Mais uma vez insatisfeito com as políticas públicas direcionadas ao setor, o escritor enviou cartas ao ditador Getúlio Vargas e a outros figurões do governo acusando os mandatários de colaborarem para os interesses de petrolíferas estrangeiras em detrimento das empresas nacionais. Getúlio e os seus comparsas tomaram as palavras de Lobato como injuriosas. Um processo foi instalado e, no ano seguinte, em março de 1941, o escritor foi detido sob a acusação de ser contrário à segurança do Estado e à ordem social. Aos 57 anos, passou 90 dias trancafiado no presídio Tiradentes, em São Paulo.
Calejado, o escritor enfrentou a prisão com "altivez e a ironia", aponta Ovídio Poli Junior, graduado em Filosofia e doutor em Literatura Brasileira pela USP. Em seu doutorado, Ovídio estudou o encarceramento de escritores ao longo do Estado Novo (de 1937 a 1946), com ênfase na detenção do criador do Sítio do Picapau Amarelo. "Lobato transformou o cárcere em escritório: recebeu visitas, denunciou atrocidades cometidas contra os presos comuns e escreveu cartas marcadas por extremo sarcasmo, uma das quais fez com que permanecesse um tempinho extra como prisioneiro, tomando café com canequinha. Lobato não se abateu, não se deixou tomar por vítima: desafiou seus algozes", conta.
Autor de títulos como "O Caso do Cavalo Probo" e "A Rebelião dos Peixes" (ambos publicados pelo Selo Off Flip), Ovídio agora prepara um livro justamente sobre o período em que o nacionalista esteve preso. Em "Um Jeca na Prisão – A Ironia Incendiária de Monteiro Lobato", que busca financiamento coletivo, promete mostrar ao leitor a perseguição que o autor de "Cidades Mortas" sofreu na sua luta em defesa do petróleo, apresentar os motivos que o levaram à detenção e contar um pouco da rotina do escritor ao longo dos três meses privado de liberdade.
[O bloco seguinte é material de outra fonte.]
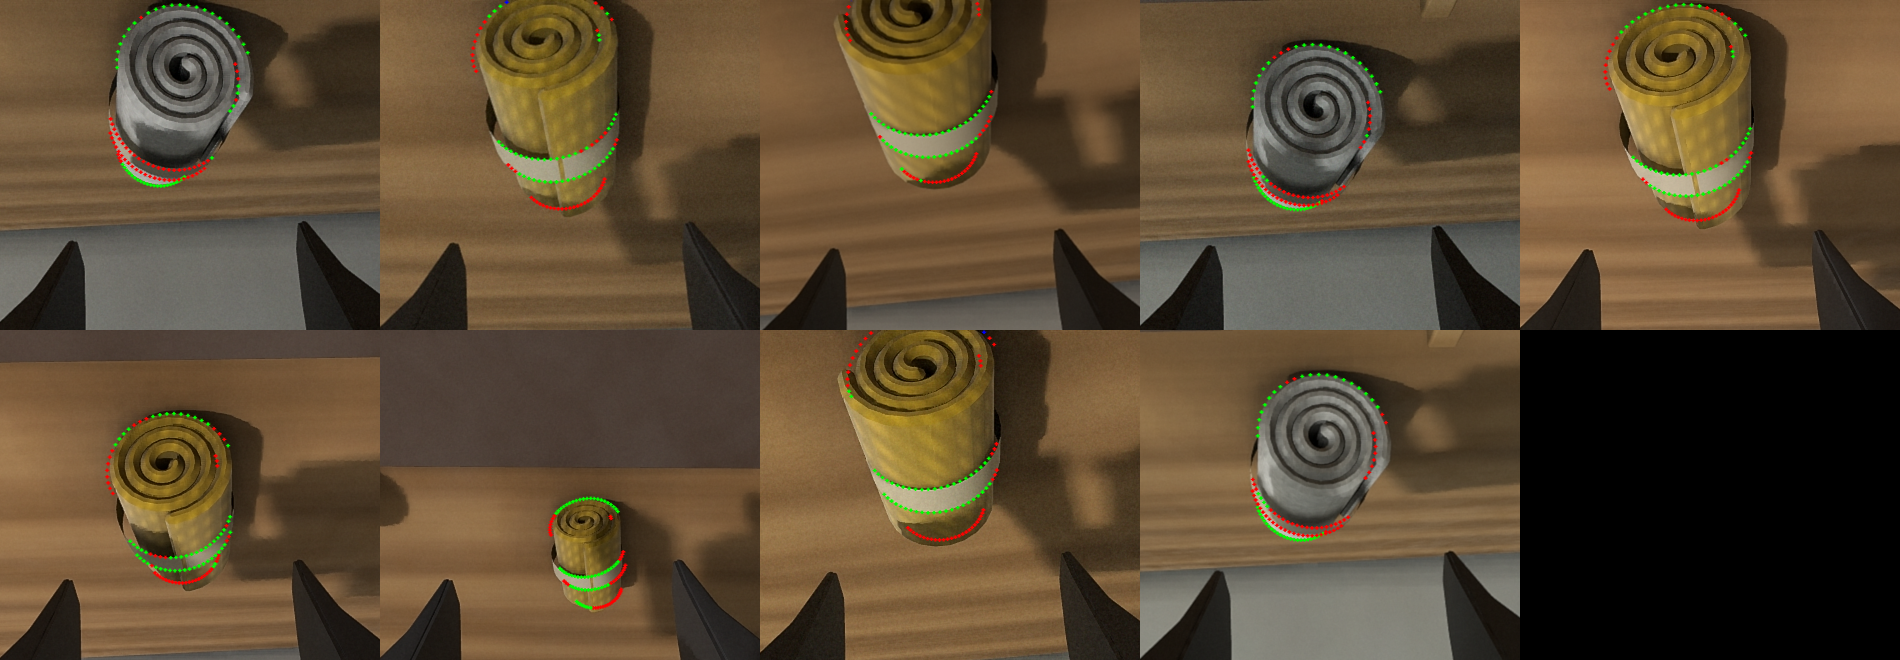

"O primeiro livro que li foi 'O Poço do Visconde', um tratado de geologia para crianças, uma pequena epopeia com os personagens tentando encontrar petróleo no Sítio do Picapau Amarelo. Quando cursava o doutorado, descobri que esse livro foi também motivo de sua prisão, além de um dossiê que Lobato publicara alguns anos antes e de uma carta-denúncia que escreveu ao presidente Vargas", diz Ovídio. "Lobato foi preso por querer dar petróleo ao Brasil e foi perseguido implacavelmente pelo alto escalão do governo Vargas. No início dos anos 40, o petróleo representava domínio econômico estratégico", complementa.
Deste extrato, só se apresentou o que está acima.